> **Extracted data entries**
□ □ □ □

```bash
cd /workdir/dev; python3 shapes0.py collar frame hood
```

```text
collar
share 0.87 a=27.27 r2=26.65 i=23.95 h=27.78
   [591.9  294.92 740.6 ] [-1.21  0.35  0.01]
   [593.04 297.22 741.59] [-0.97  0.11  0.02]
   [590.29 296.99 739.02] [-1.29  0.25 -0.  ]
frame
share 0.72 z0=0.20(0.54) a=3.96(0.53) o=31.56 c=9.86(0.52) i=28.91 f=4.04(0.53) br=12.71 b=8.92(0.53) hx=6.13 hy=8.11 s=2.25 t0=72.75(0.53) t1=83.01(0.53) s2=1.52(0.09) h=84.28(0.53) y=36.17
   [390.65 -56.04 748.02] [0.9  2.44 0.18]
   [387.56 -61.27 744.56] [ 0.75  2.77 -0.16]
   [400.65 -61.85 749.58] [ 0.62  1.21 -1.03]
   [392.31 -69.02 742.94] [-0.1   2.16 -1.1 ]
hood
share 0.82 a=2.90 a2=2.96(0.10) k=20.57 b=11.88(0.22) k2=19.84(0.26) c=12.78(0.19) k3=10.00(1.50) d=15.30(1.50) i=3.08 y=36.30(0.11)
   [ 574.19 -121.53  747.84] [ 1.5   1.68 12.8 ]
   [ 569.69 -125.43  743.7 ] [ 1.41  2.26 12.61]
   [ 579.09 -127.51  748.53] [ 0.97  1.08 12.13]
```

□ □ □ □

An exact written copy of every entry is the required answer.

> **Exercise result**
```bash
cd /workdir/dev; python3 shapes0.py collar frame hood
```

```text
collar
share 0.87 a=27.27 r2=26.65 i=23.95 h=27.78
   [591.9  294.92 740.6 ] [-1.21  0.35  0.01]
   [593.04 297.22 741.59] [-0.97  0.11  0.02]
   [590.29 296.99 739.02] [-1.29  0.25 -0.  ]
frame
share 0.72 z0=0.20(0.54) a=3.96(0.53) o=31.56 c=9.86(0.52) i=28.91 f=4.04(0.53) br=12.71 b=8.92(0.53) hx=6.13 hy=8.11 s=2.25 t0=72.75(0.53) t1=83.01(0.53) s2=1.52(0.09) h=84.28(0.53) y=36.17
   [390.65 -56.04 748.02] [0.9  2.44 0.18]
   [387.56 -61.27 744.56] [ 0.75  2.77 -0.16]
   [400.65 -61.85 749.58] [ 0.62  1.21 -1.03]
   [392.31 -69.02 742.94] [-0.1   2.16 -1.1 ]
hood
share 0.82 a=2.90 a2=2.96(0.10) k=20.57 b=11.88(0.22) k2=19.84(0.26) c=12.78(0.19) k3=10.00(1.50) d=15.30(1.50) i=3.08 y=36.30(0.11)
   [ 574.19 -121.53  747.84] [ 1.5   1.68 12.8 ]
   [ 569.69 -125.43  743.7 ] [ 1.41  2.26 12.61]
   [ 579.09 -127.51  748.53] [ 0.97  1.08 12.13]
```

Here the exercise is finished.